Syracuse, N.Y., led the decline, posting a 78 percent drop in its foreclosure rate versus the January-through-June period last year. The city had the third-lowest foreclosure rate among the 211 metropolitan areas in RealtyTrac’s report.
Despite the slowdown in the pace of foreclosures, many cities continue to have elevated foreclosure rates.
California, Nevada and Arizona, among the states most affected by the housing bust and ensuing foreclosure crisis, account for the 10 metropolitan areas with the highest foreclosure rate for the first six months of the year.
Las Vegas-Paradise, Nev., registered the highest foreclosure rate in the nation, with one in every 19 households receiving a foreclosure-related notice – nearly six times the national average. But the metropolitan area’s foreclosure activity fell 17.9 percent from the first six months of last year.

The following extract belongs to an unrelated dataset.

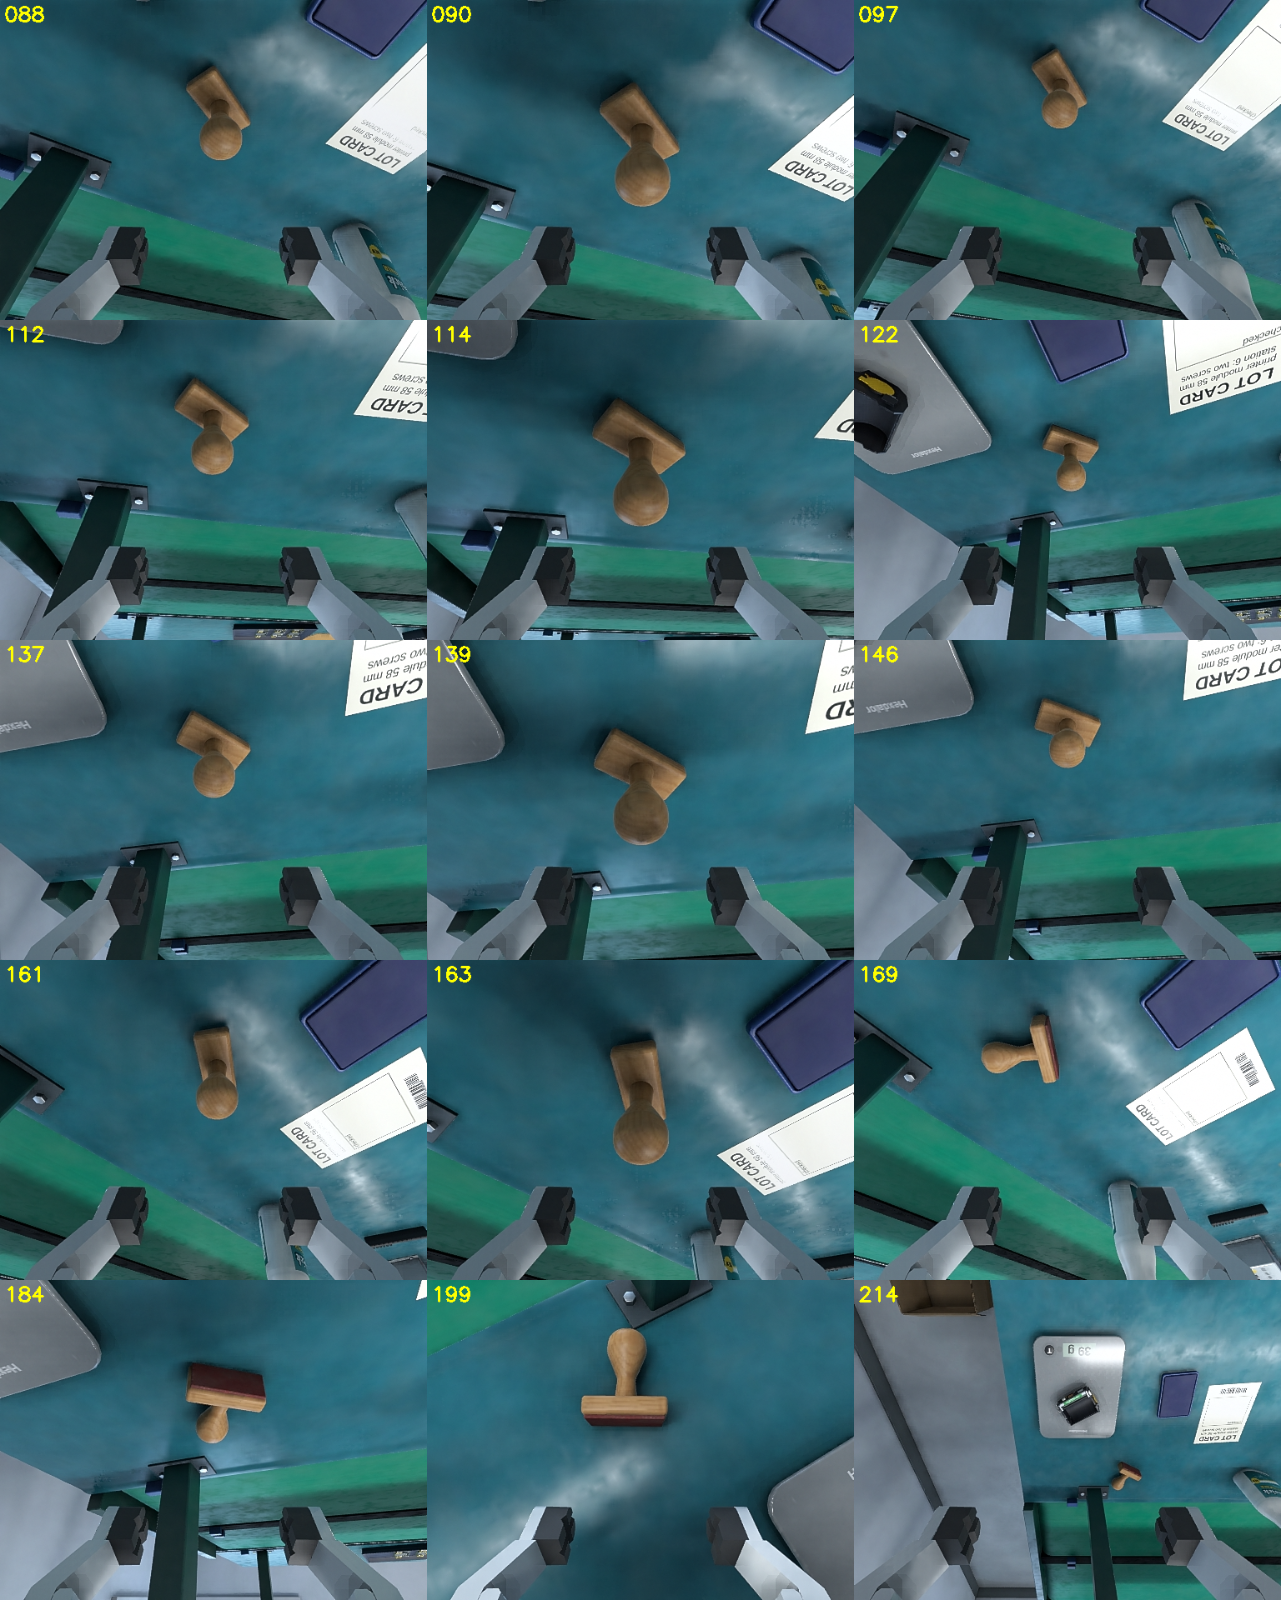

The Phoenix-Mesa-Scottsdale, Ariz., metropolitan area was second, with one in 28 households receiving a foreclosure warning, even as foreclosure activity fell nearly 17 percent from the same period in 2010.
California is home to seven of the metro areas that were among the top 10 metropolitan areas with the highest foreclosure rate in the first half of the year, led by Modesto with one in every 30 households receiving a foreclosure-related notice.
Bucking the trend, some metropolitan areas saw their foreclosure rates spike in the first six months of this year.
Among those, Seattle posted the sharpest increase, a 10 percent jump versus the same period last year, RealtyTrac said. One in every 98 households got a foreclosure-related notice.
Job loss, rather than time-bomb mortgages resetting to higher payments, has become the main driver behind rising foreclosures.
The Seattle metropolitan area’s unemployment rate stood at 9.2 at the beginning of the year, but it has eased of late, sliding to 8.5 percent in May.
Still, the metro area has seen the number of people who applied for unemployment benefits due to large-scale layoffs increase this year. In the first quarter, it was ranked 8th highest on the basis of initial unemployment claimants due to layoffs, up from 15th a year earlier.
“The lag time between job loss and foreclosure is a little longer than it is in a normal cycle,” said Rick Sharga, a senior vice president at RealtyTrac. “We could be seeing a fallout from job losses there over the last year or two.”